Frequently Asked Questions (FAQs)

When Should I Receive the HUD-1 Settlement Statement?

The law requires your lender to give you the HUD-1 settlement statement no later than the business day before your loan closes—but only if you request it. If you don’t, the first time you see the form might be when you sign your closing documents.

You also have the option to waive your right to see the settlement statement at closing and can instead have it delivered or mailed to you as soon as possible after the transaction settles. However, this probably isn’t a good idea. Instead, make sure to review what you’re being charged while you still have a chance to ask questions and resolve disputes before your loan closes—and while your lender still has an incentive to keep your business.

Also note that your lender doesn’t have to show you the HUD-1 at or before closing if you don’t attend the settlement—so be sure not to skip it if you want to review all of your closing costs before you pay them .

Where Can I Find My HUD-1 Settlement Statement?
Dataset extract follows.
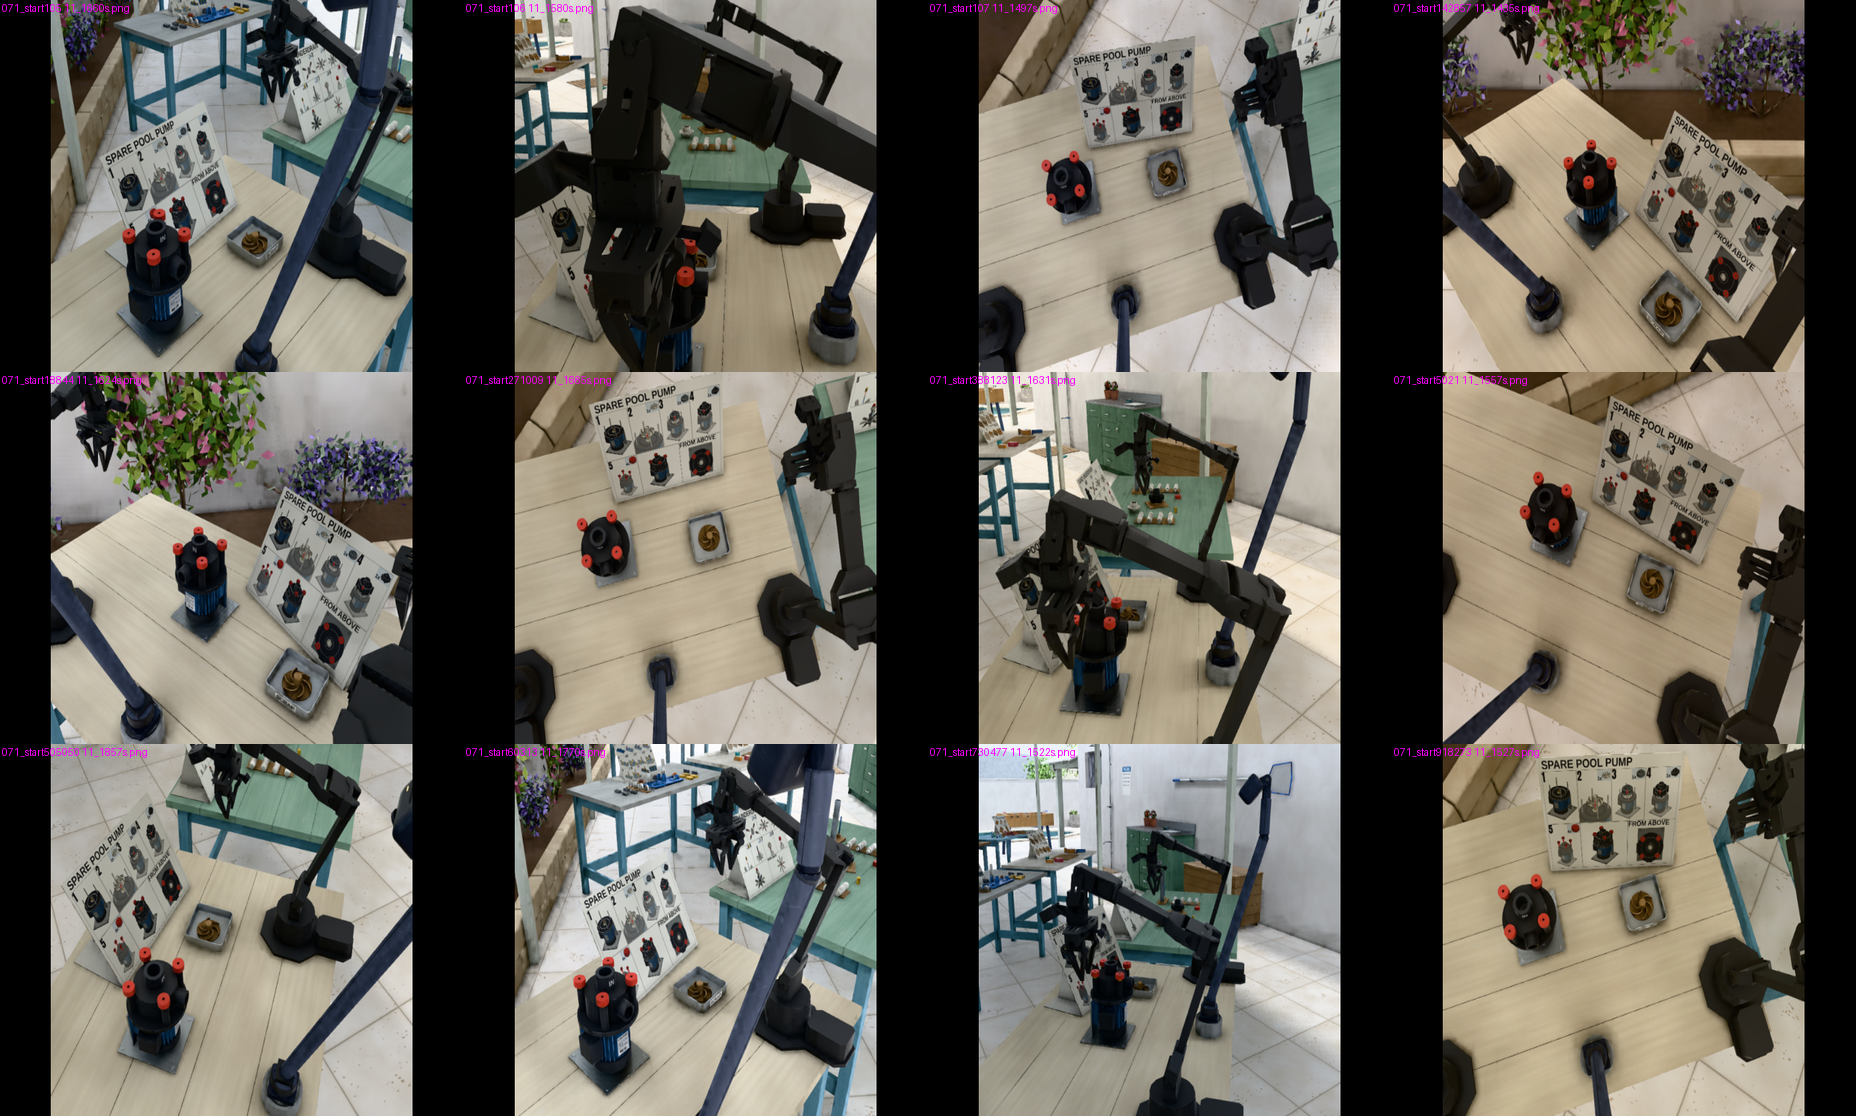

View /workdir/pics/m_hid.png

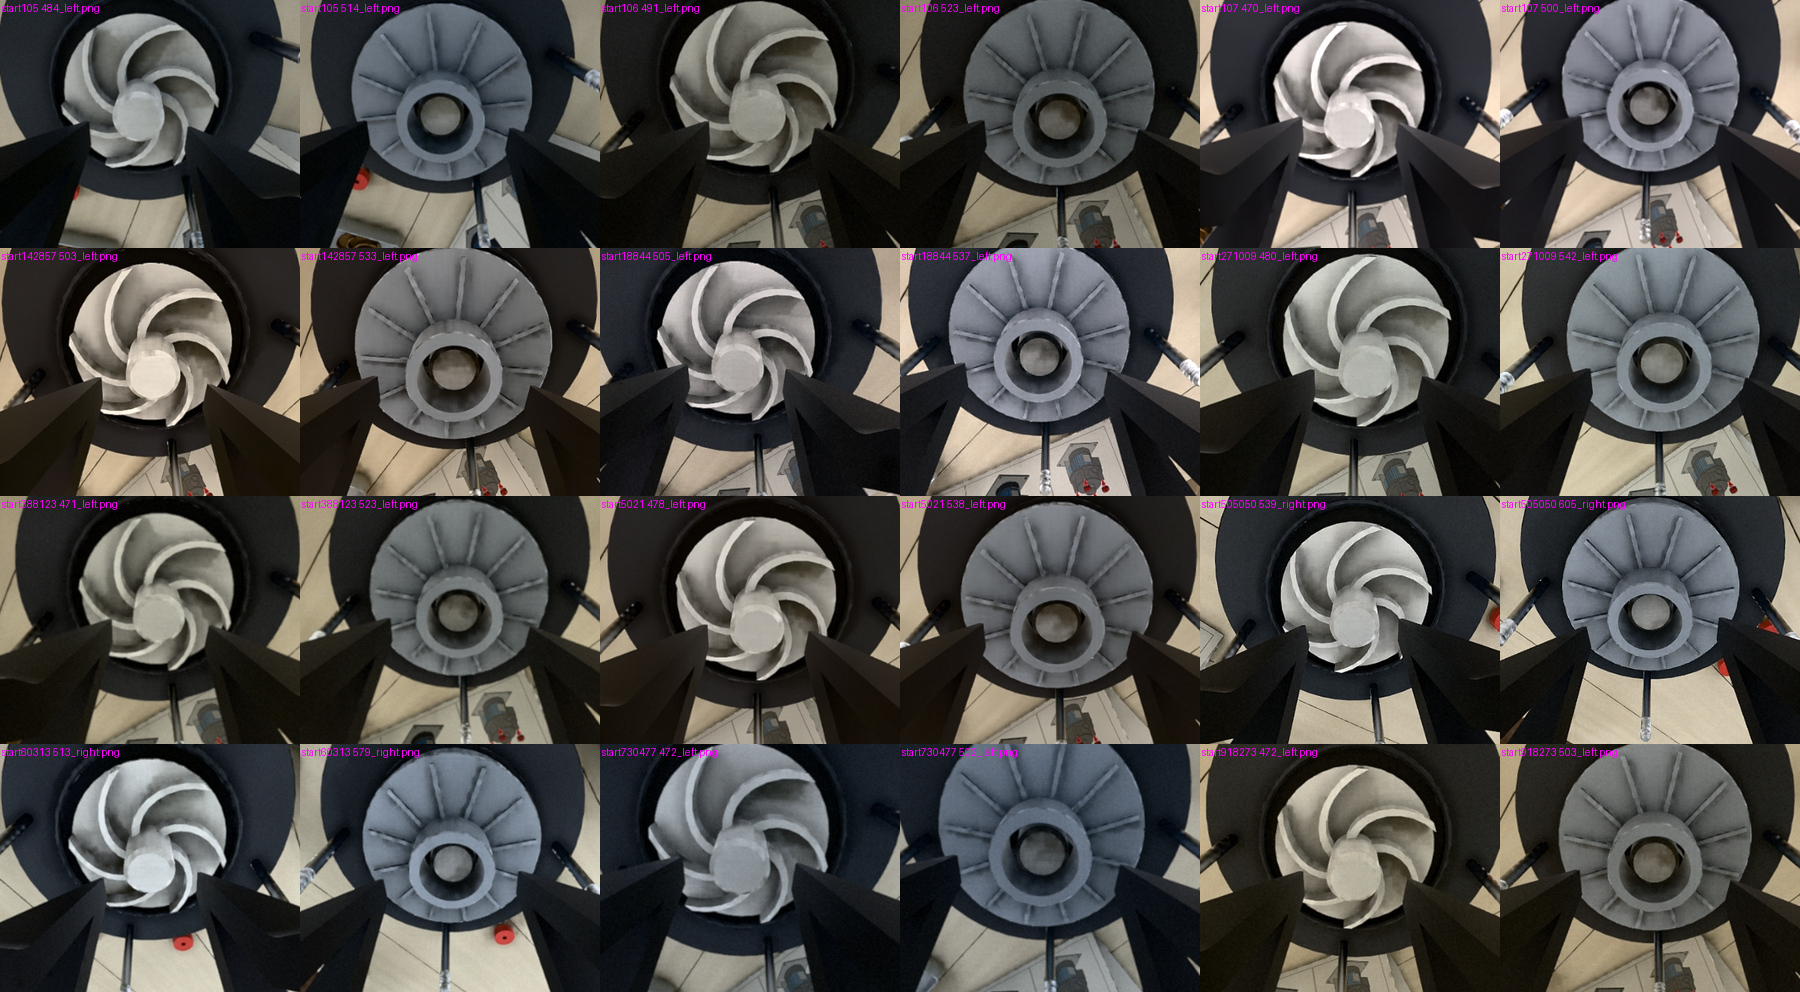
If your loan hasn’t closed yet, you can get your HUD-1 from your lender. If you’ve already closed, you should be able to find your HUD-1 settlement statement with your closing documents.

Is a HUD-1 Settlement Statement the Same as a Closing Statement?

A HUD-1 is a type of closing statement. However, outside of reverse mortgages and mortgages closed on or before Oct. 3, 2015, most real estate transactions now use a closing form called the closing disclosure that you’ll receive instead.